BAUMAN, Z. Comunidade – A busca por segurança no mundo atual. Rio de Janeiro: Zahar, 2001.

CARRETEIRO, T. C. Sofrimentos Sociais em Debate: Dossiê – Fronteiras entre a Psicanálise e a Psicologia Social. Psicologia USP, 14 (3), 57-72, 2003.

ELYSIUM. Direção: Neill Blomkamp. Produção: Neill Blomkamp, Simon Kinberg, Bill Block, Sue Baden-Powell. Estados Unidos: TriStar Pictures, 2013. 1 DVD (109 min).

FREUD, S. (1930). O mal-estar na civilização. Em: FREUD, S. O Mal-estar na civilização, novas conferências introdutórias à Psicanálise e outros textos. (pp. 13-122). São Paulo: Companhia das Letras, 2010.

GONÇALVES FILHO, J. M. Humilhação social – um problema político em psicologia. Psicologia USP, 9(2), 11-67, 1998. Recuperado em 09 abril, 2018: http://www.scielo.br/scielo.php?script=sci_arttext&pid=S0103-65641998000200 002&lng=pt&nrm=iso.
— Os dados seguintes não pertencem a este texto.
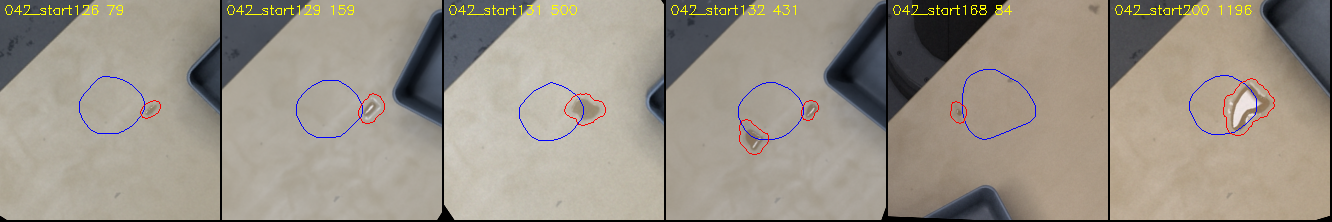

MARX, K. (1867). O Capital: Critica da Economia Política. São Paulo: Abril S.A. Cultural, 1985.

WEBER, M. A Ética Protestante e o Espírito do Capitalismo. São Paulo: Martin Claret, 2008.

WINNICOTT, D. W. Privação e delinquência. São Paulo: WMF/Martins Fontes, 2012.

[1] Empoderar os adolescentes em conflito com a lei é oferecer-lhes a possibilidade de construir e vislumbrar saídas alternativas ao ilícito; encontrar esperanças de um lugar no mundo diferente daquele conferido pela conjuntura resultante da ausência do Estado e a presença do crime organizado.

[2] Nome dado pelos adolescentes atendidos ao percurso pelo ilícito.